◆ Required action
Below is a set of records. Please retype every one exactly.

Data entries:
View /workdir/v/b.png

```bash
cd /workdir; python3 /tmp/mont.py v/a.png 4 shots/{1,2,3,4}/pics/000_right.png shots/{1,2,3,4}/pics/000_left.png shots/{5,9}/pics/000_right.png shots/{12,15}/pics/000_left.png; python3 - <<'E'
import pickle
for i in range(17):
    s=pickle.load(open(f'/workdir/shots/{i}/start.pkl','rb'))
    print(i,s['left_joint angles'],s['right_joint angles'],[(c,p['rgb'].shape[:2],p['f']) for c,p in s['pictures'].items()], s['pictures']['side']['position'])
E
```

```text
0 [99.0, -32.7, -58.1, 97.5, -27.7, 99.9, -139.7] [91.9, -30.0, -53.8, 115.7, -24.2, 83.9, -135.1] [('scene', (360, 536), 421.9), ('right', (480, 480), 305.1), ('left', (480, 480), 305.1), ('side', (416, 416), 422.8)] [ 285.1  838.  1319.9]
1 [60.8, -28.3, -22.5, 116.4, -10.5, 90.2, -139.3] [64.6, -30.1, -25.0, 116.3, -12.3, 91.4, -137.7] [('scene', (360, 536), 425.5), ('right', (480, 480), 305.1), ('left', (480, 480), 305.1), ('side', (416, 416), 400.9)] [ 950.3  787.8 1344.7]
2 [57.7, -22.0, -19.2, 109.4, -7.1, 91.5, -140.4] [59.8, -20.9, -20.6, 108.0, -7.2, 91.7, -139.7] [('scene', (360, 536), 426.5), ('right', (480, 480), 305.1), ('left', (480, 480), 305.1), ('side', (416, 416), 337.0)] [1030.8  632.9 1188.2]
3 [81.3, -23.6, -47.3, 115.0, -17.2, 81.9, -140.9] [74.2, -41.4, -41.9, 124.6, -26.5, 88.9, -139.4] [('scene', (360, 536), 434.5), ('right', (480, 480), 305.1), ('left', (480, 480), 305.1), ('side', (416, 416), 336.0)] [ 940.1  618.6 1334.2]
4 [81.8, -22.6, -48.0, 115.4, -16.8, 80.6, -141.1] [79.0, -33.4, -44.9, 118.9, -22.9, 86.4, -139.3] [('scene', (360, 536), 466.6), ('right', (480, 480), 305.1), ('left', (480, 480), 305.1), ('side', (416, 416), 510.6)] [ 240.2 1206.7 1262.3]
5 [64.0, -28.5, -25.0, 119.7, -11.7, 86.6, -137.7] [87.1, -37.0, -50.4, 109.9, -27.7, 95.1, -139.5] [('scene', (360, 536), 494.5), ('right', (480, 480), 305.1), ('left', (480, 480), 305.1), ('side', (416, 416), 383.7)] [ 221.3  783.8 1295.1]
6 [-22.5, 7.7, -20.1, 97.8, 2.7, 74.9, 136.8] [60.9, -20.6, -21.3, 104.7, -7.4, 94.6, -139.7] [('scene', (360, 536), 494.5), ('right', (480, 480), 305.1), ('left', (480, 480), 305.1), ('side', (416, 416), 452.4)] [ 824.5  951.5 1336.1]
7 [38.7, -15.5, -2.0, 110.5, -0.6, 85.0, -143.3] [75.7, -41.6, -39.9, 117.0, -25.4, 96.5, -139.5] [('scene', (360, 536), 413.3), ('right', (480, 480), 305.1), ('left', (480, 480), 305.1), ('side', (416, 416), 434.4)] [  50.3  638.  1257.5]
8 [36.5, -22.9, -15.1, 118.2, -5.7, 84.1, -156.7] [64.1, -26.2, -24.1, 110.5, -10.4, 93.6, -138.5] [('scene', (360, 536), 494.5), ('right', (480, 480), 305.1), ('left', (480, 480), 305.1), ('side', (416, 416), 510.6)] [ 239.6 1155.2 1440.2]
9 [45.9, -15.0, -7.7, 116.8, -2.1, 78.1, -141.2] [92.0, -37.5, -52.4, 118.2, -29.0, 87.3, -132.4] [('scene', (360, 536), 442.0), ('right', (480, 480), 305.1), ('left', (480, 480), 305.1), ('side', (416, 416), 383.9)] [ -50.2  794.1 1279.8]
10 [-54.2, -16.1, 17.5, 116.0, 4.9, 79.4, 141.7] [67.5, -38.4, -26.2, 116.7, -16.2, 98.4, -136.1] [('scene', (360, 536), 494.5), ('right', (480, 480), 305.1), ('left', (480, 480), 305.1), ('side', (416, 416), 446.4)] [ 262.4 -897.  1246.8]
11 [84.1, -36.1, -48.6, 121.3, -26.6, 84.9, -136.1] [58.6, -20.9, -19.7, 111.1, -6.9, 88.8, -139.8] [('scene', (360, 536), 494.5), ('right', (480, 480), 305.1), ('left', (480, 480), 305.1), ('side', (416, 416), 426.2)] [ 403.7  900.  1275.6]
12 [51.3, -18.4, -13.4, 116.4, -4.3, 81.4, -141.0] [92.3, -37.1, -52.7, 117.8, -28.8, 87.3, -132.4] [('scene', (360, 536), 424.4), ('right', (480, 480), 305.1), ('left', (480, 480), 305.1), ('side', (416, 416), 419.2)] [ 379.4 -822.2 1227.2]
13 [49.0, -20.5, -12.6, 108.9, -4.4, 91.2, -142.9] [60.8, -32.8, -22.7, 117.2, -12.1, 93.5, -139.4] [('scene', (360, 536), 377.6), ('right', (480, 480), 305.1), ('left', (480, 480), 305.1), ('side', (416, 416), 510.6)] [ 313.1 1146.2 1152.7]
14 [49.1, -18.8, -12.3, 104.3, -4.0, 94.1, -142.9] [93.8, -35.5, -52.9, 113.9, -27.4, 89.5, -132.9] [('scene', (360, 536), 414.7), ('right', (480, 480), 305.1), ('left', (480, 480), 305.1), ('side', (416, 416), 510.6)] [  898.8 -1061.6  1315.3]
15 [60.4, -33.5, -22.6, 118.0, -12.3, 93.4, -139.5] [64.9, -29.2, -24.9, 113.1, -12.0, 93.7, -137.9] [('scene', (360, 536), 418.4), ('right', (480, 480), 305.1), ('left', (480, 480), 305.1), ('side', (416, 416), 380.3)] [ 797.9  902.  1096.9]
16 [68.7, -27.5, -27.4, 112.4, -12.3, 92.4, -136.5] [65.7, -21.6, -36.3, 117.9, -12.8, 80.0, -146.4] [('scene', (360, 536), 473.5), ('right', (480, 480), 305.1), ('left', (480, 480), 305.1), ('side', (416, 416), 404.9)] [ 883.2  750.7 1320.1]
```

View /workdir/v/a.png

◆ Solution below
View /workdir/v/b.png

```bash
cd /workdir; python3 /tmp/mont.py v/a.png 4 shots/{1,2,3,4}/pics/000_right.png shots/{1,2,3,4}/pics/000_left.png shots/{5,9}/pics/000_right.png shots/{12,15}/pics/000_left.png; python3 - <<'E'
import pickle
for i in range(17):
    s=pickle.load(open(f'/workdir/shots/{i}/start.pkl','rb'))
    print(i,s['left_joint angles'],s['right_joint angles'],[(c,p['rgb'].shape[:2],p['f']) for c,p in s['pictures'].items()], s['pictures']['side']['position'])
E
```

```text
0 [99.0, -32.7, -58.1, 97.5, -27.7, 99.9, -139.7] [91.9, -30.0, -53.8, 115.7, -24.2, 83.9, -135.1] [('scene', (360, 536), 421.9), ('right', (480, 480), 305.1), ('left', (480, 480), 305.1), ('side', (416, 416), 422.8)] [ 285.1  838.  1319.9]
1 [60.8, -28.3, -22.5, 116.4, -10.5, 90.2, -139.3] [64.6, -30.1, -25.0, 116.3, -12.3, 91.4, -137.7] [('scene', (360, 536), 425.5), ('right', (480, 480), 305.1), ('left', (480, 480), 305.1), ('side', (416, 416), 400.9)] [ 950.3  787.8 1344.7]
2 [57.7, -22.0, -19.2, 109.4, -7.1, 91.5, -140.4] [59.8, -20.9, -20.6, 108.0, -7.2, 91.7, -139.7] [('scene', (360, 536), 426.5), ('right', (480, 480), 305.1), ('left', (480, 480), 305.1), ('side', (416, 416), 337.0)] [1030.8  632.9 1188.2]
3 [81.3, -23.6, -47.3, 115.0, -17.2, 81.9, -140.9] [74.2, -41.4, -41.9, 124.6, -26.5, 88.9, -139.4] [('scene', (360, 536), 434.5), ('right', (480, 480), 305.1), ('left', (480, 480), 305.1), ('side', (416, 416), 336.0)] [ 940.1  618.6 1334.2]
4 [81.8, -22.6, -48.0, 115.4, -16.8, 80.6, -141.1] [79.0, -33.4, -44.9, 118.9, -22.9, 86.4, -139.3] [('scene', (360, 536), 466.6), ('right', (480, 480), 305.1), ('left', (480, 480), 305.1), ('side', (416, 416), 510.6)] [ 240.2 1206.7 1262.3]
5 [64.0, -28.5, -25.0, 119.7, -11.7, 86.6, -137.7] [87.1, -37.0, -50.4, 109.9, -27.7, 95.1, -139.5] [('scene', (360, 536), 494.5), ('right', (480, 480), 305.1), ('left', (480, 480), 305.1), ('side', (416, 416), 383.7)] [ 221.3  783.8 1295.1]
6 [-22.5, 7.7, -20.1, 97.8, 2.7, 74.9, 136.8] [60.9, -20.6, -21.3, 104.7, -7.4, 94.6, -139.7] [('scene', (360, 536), 494.5), ('right', (480, 480), 305.1), ('left', (480, 480), 305.1), ('side', (416, 416), 452.4)] [ 824.5  951.5 1336.1]
7 [38.7, -15.5, -2.0, 110.5, -0.6, 85.0, -143.3] [75.7, -41.6, -39.9, 117.0, -25.4, 96.5, -139.5] [('scene', (360, 536), 413.3), ('right', (480, 480), 305.1), ('left', (480, 480), 305.1), ('side', (416, 416), 434.4)] [  50.3  638.  1257.5]
8 [36.5, -22.9, -15.1, 118.2, -5.7, 84.1, -156.7] [64.1, -26.2, -24.1, 110.5, -10.4, 93.6, -138.5] [('scene', (360, 536), 494.5), ('right', (480, 480), 305.1), ('left', (480, 480), 305.1), ('side', (416, 416), 510.6)] [ 239.6 1155.2 1440.2]
9 [45.9, -15.0, -7.7, 116.8, -2.1, 78.1, -141.2] [92.0, -37.5, -52.4, 118.2, -29.0, 87.3, -132.4] [('scene', (360, 536), 442.0), ('right', (480, 480), 305.1), ('left', (480, 480), 305.1), ('side', (416, 416), 383.9)] [ -50.2  794.1 1279.8]
10 [-54.2, -16.1, 17.5, 116.0, 4.9, 79.4, 141.7] [67.5, -38.4, -26.2, 116.7, -16.2, 98.4, -136.1] [('scene', (360, 536), 494.5), ('right', (480, 480), 305.1), ('left', (480, 480), 305.1), ('side', (416, 416), 446.4)] [ 262.4 -897.  1246.8]
11 [84.1, -36.1, -48.6, 121.3, -26.6, 84.9, -136.1] [58.6, -20.9, -19.7, 111.1, -6.9, 88.8, -139.8] [('scene', (360, 536), 494.5), ('right', (480, 480), 305.1), ('left', (480, 480), 305.1), ('side', (416, 416), 426.2)] [ 403.7  900.  1275.6]
12 [51.3, -18.4, -13.4, 116.4, -4.3, 81.4, -141.0] [92.3, -37.1, -52.7, 117.8, -28.8, 87.3, -132.4] [('scene', (360, 536), 424.4), ('right', (480, 480), 305.1), ('left', (480, 480), 305.1), ('side', (416, 416), 419.2)] [ 379.4 -822.2 1227.2]
13 [49.0, -20.5, -12.6, 108.9, -4.4, 91.2, -142.9] [60.8, -32.8, -22.7, 117.2, -12.1, 93.5, -139.4] [('scene', (360, 536), 377.6), ('right', (480, 480), 305.1), ('left', (480, 480), 305.1), ('side', (416, 416), 510.6)] [ 313.1 1146.2 1152.7]
14 [49.1, -18.8, -12.3, 104.3, -4.0, 94.1, -142.9] [93.8, -35.5, -52.9, 113.9, -27.4, 89.5, -132.9] [('scene', (360, 536), 414.7), ('right', (480, 480), 305.1), ('left', (480, 480), 305.1), ('side', (416, 416), 510.6)] [  898.8 -1061.6  1315.3]
15 [60.4, -33.5, -22.6, 118.0, -12.3, 93.4, -139.5] [64.9, -29.2, -24.9, 113.1, -12.0, 93.7, -137.9] [('scene', (360, 536), 418.4), ('right', (480, 480), 305.1), ('left', (480, 480), 305.1), ('side', (416, 416), 380.3)] [ 797.9  902.  1096.9]
16 [68.7, -27.5, -27.4, 112.4, -12.3, 92.4, -136.5] [65.7, -21.6, -36.3, 117.9, -12.8, 80.0, -146.4] [('scene', (360, 536), 473.5), ('right', (480, 480), 305.1), ('left', (480, 480), 305.1), ('side', (416, 416), 404.9)] [ 883.2  750.7 1320.1]
```

View /workdir/v/a.png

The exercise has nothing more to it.